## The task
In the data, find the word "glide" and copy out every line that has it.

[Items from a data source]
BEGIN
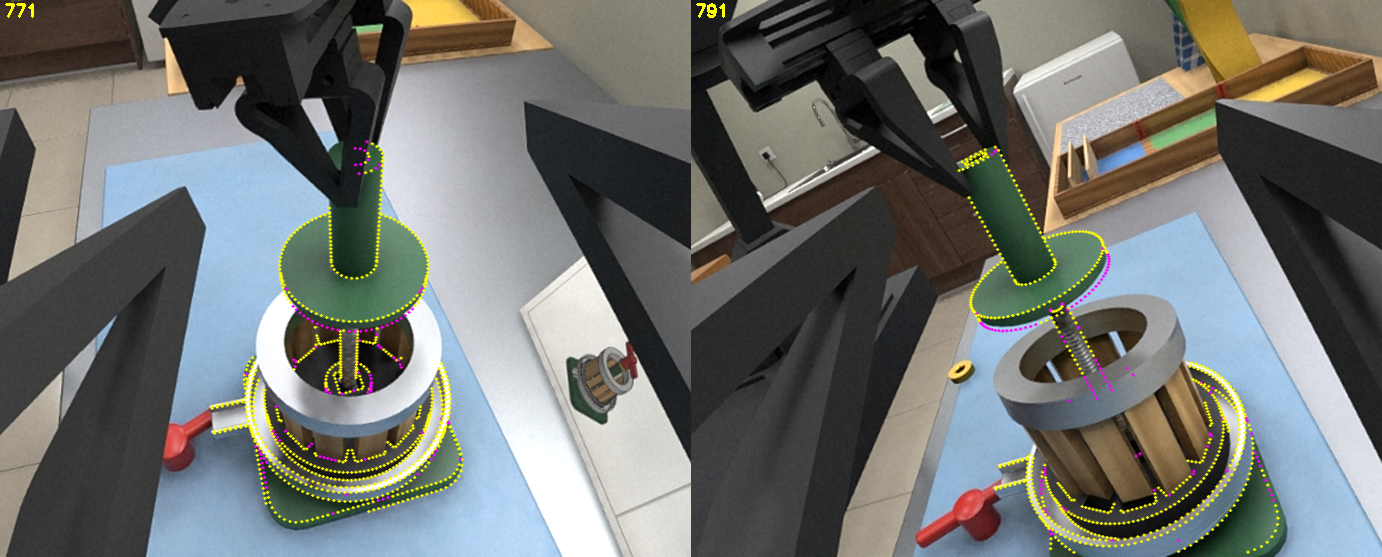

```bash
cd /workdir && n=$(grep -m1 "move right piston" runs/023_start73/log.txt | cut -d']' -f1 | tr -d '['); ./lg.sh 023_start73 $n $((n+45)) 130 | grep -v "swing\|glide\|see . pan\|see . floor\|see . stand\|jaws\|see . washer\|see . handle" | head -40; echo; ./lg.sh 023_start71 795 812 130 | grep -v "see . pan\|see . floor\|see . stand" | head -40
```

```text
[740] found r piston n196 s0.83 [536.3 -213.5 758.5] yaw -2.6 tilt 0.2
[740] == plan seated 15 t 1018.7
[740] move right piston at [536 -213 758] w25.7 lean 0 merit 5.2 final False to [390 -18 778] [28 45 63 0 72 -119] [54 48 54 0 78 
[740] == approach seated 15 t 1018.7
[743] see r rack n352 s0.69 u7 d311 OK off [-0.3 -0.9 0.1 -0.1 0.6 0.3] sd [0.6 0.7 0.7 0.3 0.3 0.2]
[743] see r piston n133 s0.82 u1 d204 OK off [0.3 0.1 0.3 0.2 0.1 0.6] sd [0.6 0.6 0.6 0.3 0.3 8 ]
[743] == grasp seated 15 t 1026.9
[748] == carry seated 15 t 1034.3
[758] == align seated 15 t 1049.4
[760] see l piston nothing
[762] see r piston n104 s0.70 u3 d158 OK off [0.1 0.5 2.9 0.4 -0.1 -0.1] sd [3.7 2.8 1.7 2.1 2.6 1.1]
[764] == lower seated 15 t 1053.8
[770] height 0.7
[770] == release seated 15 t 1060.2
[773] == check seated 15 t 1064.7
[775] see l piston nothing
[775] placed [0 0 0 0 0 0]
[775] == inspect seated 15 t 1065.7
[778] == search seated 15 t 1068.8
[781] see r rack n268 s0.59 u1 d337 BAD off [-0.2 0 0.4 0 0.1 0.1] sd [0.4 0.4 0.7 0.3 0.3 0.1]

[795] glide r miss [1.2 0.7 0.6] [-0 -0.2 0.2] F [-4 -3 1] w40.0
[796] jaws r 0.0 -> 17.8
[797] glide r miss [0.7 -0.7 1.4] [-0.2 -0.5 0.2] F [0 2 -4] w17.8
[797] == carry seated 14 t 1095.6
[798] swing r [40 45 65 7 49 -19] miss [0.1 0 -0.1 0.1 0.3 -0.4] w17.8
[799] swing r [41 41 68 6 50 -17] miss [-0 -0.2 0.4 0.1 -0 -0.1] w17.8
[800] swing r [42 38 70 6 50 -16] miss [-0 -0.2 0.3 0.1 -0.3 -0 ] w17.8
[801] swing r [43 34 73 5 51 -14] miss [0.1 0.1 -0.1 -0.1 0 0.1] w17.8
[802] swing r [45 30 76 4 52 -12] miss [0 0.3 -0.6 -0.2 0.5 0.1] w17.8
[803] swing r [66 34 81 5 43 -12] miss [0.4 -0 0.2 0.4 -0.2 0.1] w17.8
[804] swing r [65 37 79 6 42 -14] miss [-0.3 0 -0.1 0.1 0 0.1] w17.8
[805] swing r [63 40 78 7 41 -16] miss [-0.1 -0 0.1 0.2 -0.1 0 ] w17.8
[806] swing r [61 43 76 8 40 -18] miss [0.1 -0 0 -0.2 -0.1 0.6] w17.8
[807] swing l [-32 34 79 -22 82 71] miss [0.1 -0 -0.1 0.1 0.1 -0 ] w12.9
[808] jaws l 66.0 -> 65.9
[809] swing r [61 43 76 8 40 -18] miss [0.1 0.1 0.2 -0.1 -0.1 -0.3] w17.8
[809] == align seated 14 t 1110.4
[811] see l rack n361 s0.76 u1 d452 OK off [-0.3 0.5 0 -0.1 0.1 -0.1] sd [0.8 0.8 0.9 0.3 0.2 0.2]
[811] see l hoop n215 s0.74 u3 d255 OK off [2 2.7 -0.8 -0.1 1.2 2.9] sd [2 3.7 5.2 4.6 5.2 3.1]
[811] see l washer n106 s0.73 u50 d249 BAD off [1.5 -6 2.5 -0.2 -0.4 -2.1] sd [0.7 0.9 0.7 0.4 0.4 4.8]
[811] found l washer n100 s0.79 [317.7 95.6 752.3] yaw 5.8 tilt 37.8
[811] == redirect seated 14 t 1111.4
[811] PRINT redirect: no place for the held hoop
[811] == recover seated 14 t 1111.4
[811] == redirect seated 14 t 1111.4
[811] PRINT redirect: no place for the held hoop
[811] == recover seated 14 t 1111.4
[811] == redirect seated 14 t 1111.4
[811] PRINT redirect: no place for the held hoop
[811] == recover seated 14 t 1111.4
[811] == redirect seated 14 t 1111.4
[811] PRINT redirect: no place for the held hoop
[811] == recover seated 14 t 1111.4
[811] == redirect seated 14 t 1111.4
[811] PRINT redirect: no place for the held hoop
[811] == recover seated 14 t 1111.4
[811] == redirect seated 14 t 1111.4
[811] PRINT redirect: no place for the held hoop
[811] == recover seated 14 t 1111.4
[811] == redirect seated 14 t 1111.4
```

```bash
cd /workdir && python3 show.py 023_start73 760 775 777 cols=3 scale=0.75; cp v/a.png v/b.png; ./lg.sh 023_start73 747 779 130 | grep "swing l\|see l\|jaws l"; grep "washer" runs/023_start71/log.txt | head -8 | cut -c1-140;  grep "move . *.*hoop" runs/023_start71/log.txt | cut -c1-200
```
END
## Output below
cd /workdir && n=$(grep -m1 "move right piston" runs/023_start73/log.txt | cut -d']' -f1 | tr -d '['); ./lg.sh 023_start73 $n $((n+45)) 130 | grep -v "swing\|glide\|see . pan\|see . floor\|see . stand\|jaws\|see . washer\|see . handle" | head -40; echo; ./lg.sh 023_start71 795 812 130 | grep -v "see . pan\|see . floor\|see . stand" | head -40
[795] glide r miss [1.2 0.7 0.6] [-0 -0.2 0.2] F [-4 -3 1] w40.0
[797] glide r miss [0.7 -0.7 1.4] [-0.2 -0.5 0.2] F [0 2 -4] w17.8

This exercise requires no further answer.